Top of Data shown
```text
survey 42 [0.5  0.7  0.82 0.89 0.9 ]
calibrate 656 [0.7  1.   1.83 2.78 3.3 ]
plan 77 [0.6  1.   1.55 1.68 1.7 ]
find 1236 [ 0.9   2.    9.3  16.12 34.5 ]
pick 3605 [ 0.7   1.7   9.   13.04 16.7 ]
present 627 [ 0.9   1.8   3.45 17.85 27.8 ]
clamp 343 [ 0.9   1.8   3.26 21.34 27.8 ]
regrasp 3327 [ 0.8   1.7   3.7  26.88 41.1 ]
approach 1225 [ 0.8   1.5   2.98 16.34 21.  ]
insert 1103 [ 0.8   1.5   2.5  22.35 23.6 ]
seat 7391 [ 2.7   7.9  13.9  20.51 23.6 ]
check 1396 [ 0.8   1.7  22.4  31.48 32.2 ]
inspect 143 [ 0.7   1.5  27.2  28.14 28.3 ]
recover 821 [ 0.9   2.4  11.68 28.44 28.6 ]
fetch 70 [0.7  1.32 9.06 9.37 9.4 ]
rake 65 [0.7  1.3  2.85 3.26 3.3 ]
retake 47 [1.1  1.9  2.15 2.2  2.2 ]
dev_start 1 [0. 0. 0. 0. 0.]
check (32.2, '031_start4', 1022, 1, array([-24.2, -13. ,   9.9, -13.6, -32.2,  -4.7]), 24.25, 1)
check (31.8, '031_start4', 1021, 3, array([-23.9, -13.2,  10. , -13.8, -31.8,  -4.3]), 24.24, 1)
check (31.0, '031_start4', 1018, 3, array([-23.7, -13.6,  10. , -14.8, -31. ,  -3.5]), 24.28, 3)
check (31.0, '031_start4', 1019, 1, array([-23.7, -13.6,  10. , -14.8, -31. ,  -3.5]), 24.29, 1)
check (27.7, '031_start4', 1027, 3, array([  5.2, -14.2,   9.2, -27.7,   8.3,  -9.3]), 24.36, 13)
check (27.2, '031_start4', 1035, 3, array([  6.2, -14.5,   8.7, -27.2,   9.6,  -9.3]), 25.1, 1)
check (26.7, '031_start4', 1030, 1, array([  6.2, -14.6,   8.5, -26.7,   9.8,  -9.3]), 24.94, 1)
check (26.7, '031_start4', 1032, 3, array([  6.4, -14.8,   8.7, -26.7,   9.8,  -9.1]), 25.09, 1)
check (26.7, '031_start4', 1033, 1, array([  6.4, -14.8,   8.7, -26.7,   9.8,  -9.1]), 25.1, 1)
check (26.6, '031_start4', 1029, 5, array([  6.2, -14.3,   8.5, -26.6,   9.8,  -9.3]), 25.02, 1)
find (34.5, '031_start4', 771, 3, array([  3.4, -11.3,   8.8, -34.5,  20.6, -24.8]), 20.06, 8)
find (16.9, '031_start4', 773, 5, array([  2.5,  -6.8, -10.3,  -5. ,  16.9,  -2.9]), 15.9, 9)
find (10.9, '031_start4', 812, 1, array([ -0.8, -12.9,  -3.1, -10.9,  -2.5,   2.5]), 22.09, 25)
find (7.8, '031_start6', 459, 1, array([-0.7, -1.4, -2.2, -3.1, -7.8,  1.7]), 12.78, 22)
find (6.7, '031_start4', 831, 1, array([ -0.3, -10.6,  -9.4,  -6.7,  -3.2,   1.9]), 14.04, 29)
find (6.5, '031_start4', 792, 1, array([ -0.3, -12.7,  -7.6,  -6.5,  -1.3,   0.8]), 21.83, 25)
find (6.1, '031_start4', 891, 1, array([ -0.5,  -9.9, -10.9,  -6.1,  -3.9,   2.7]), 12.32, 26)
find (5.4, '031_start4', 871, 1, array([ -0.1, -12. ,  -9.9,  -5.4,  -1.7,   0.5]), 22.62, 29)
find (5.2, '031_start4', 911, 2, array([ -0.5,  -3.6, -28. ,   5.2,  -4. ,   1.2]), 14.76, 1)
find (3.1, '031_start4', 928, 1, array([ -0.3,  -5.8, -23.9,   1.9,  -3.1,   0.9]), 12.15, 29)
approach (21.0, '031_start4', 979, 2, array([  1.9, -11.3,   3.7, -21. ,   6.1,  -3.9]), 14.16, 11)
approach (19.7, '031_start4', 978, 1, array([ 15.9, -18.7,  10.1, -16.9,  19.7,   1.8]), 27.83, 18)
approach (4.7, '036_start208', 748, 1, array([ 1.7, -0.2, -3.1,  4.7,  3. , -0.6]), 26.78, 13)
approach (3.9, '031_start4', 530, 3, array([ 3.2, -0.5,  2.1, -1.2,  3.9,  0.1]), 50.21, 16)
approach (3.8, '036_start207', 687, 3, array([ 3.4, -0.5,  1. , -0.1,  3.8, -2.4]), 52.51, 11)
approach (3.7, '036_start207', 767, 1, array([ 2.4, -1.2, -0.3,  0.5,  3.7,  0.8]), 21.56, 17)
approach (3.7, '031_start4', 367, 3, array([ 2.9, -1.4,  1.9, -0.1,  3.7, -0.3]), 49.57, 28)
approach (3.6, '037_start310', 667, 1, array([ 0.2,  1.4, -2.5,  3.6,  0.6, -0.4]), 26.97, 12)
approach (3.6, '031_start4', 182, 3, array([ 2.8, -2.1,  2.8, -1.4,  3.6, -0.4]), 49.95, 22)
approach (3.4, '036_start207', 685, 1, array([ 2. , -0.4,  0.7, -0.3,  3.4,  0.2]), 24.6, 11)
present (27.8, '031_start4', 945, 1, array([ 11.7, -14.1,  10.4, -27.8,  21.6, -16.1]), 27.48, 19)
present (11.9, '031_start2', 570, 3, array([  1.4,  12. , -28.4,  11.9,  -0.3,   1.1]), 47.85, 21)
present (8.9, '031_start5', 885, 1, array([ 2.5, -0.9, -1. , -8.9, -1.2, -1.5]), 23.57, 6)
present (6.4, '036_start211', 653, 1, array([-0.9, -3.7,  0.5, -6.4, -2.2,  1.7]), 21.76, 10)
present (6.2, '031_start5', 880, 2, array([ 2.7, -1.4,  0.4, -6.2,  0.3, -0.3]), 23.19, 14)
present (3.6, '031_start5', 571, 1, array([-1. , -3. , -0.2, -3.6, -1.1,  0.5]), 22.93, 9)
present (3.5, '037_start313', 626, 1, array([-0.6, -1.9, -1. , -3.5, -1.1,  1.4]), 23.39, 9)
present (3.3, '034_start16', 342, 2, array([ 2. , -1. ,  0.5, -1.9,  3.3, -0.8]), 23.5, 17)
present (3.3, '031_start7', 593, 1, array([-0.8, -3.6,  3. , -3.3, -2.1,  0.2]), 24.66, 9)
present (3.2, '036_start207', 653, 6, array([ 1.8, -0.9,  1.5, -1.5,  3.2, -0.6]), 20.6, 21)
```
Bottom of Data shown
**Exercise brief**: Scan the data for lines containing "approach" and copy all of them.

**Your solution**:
approach 1225 [ 0.8   1.5   2.98 16.34 21.  ]
approach (21.0, '031_start4', 979, 2, array([  1.9, -11.3,   3.7, -21. ,   6.1,  -3.9]), 14.16, 11)
approach (19.7, '031_start4', 978, 1, array([ 15.9, -18.7,  10.1, -16.9,  19.7,   1.8]), 27.83, 18)
approach (4.7, '036_start208', 748, 1, array([ 1.7, -0.2, -3.1,  4.7,  3. , -0.6]), 26.78, 13)
approach (3.9, '031_start4', 530, 3, array([ 3.2, -0.5,  2.1, -1.2,  3.9,  0.1]), 50.21, 16)
approach (3.8, '036_start207', 687, 3, array([ 3.4, -0.5,  1. , -0.1,  3.8, -2.4]), 52.51, 11)
approach (3.7, '036_start207', 767, 1, array([ 2.4, -1.2, -0.3,  0.5,  3.7,  0.8]), 21.56, 17)
approach (3.7, '031_start4', 367, 3, array([ 2.9, -1.4,  1.9, -0.1,  3.7, -0.3]), 49.57, 28)
approach (3.6, '037_start310', 667, 1, array([ 0.2,  1.4, -2.5,  3.6,  0.6, -0.4]), 26.97, 12)
approach (3.6, '031_start4', 182, 3, array([ 2.8, -2.1,  2.8, -1.4,  3.6, -0.4]), 49.95, 22)
approach (3.4, '036_start207', 685, 1, array([ 2. , -0.4,  0.7, -0.3,  3.4,  0.2]), 24.6, 11)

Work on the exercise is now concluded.